Lale Orta is married to film and stage actor Ahmet Orta.

== Sports career ==
=== Player and coach ===
Between 1976 and 1989, she played football as goalkeeper in Dostluk Spor, the first women's football team of Turkey, and served as its captain. She became later the country's first female certified football coach, and worked as such for Dostluk Spor and the Turkey women's national football team.

=== Referee ===
Orta began her referee career as an assistant referee in a match of the Turkish reserve team league, called A2 Ligi, on 10 September 1990. She made her debut as a referee in the same league on 7 October 1990. She was then promoted to officiate in the TFF Third League on 27 October 1990, and in the TFF Second League on 28 January 1996. Orta was appointed to supervise the highest-level Turkish league competitions in the Süper Lig for the first time in the match Sakaryaspor against MKE Ankaragücü on 29 May 1999. She served as referee in the Turkish Women's First Football League debuting on 9 April 2000. After officiating more than 1,500 amateur and professional football matches including 60 international in various competitions, she retired from active referee career in domestic football after her last match on 5 December 2004. The Turkish Football Federation named her official observer for the Super Lig matches with effect of the 2007–08 season.
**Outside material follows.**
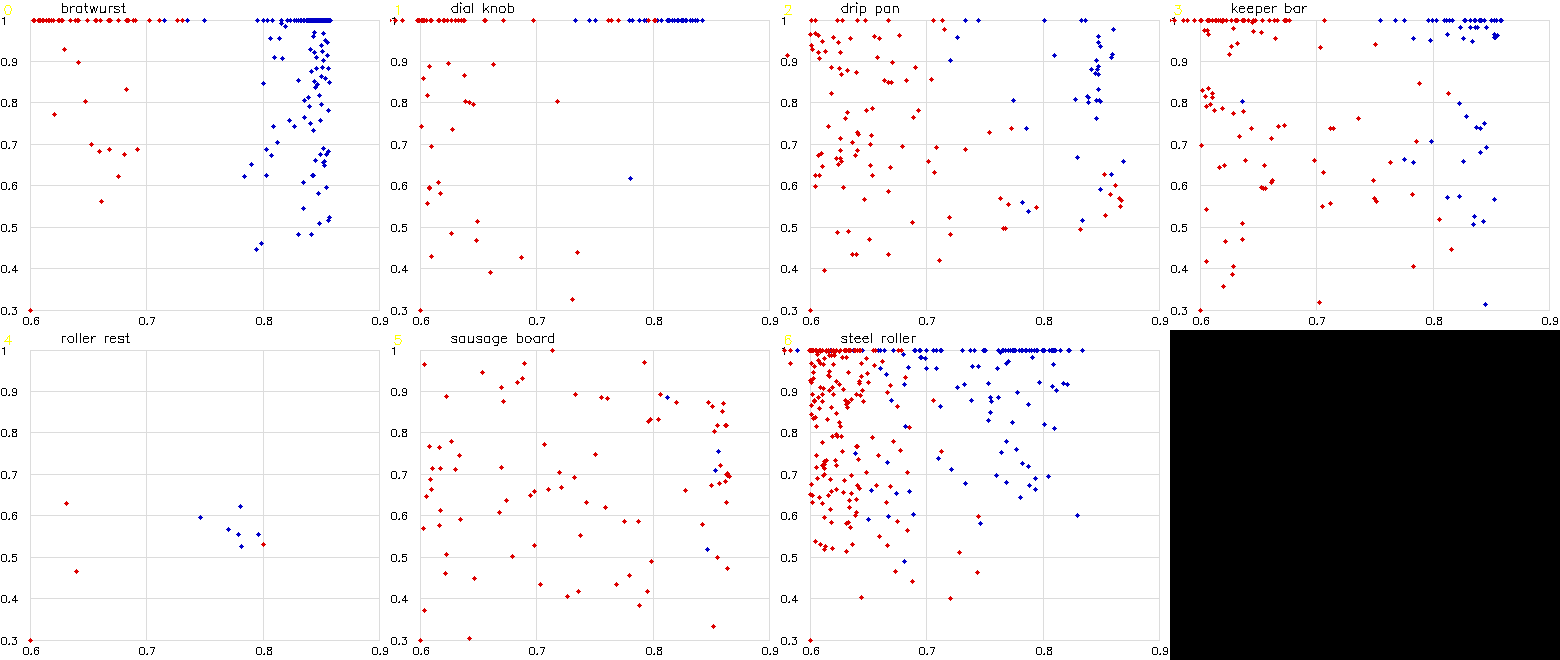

In 1995, she received the FIFA badge as one of the first 54 women referees from 27 countries in the world. In this capacity, she officiated international matches in eleven years. Orta was named a "UEFA Elite Referee" among 17 European referees in 2003. On 28 November 2002 Orta supervised the quarter-finals match between Arsenal Ladies and CSK VVS Samara at the 2002–03 UEFA Women's Cup held in St Albans England. She oversaw the preliminary round match between Russia and France at the 2005 UEFA Women's Championship qualification in Moscow, Russia on 16 May 2004 and the final match of 2005 UEFA Women's Cup between the German 1. FFC Turbine Potsdam and the Swedish Djurgården/Älvsjö on 15 May 2005. Due to 45-years of age limit for referees set by the FIFA, Orta's international referee career ended after the 2007 FIFA Women's World Cup qualification (UEFA) match she officiated between the national women's teams of Spain and Belgium played in Madrid, Spain on 5 November 2005. For the 2007–08 UEFA Women's Cup semi-final second-leg match between the Italian A.S.D. C.F. Bardolino Verona and the German 1. FFC Frankfurt teams played in Verona, Italy on 5 April 2008, she served as the official observer.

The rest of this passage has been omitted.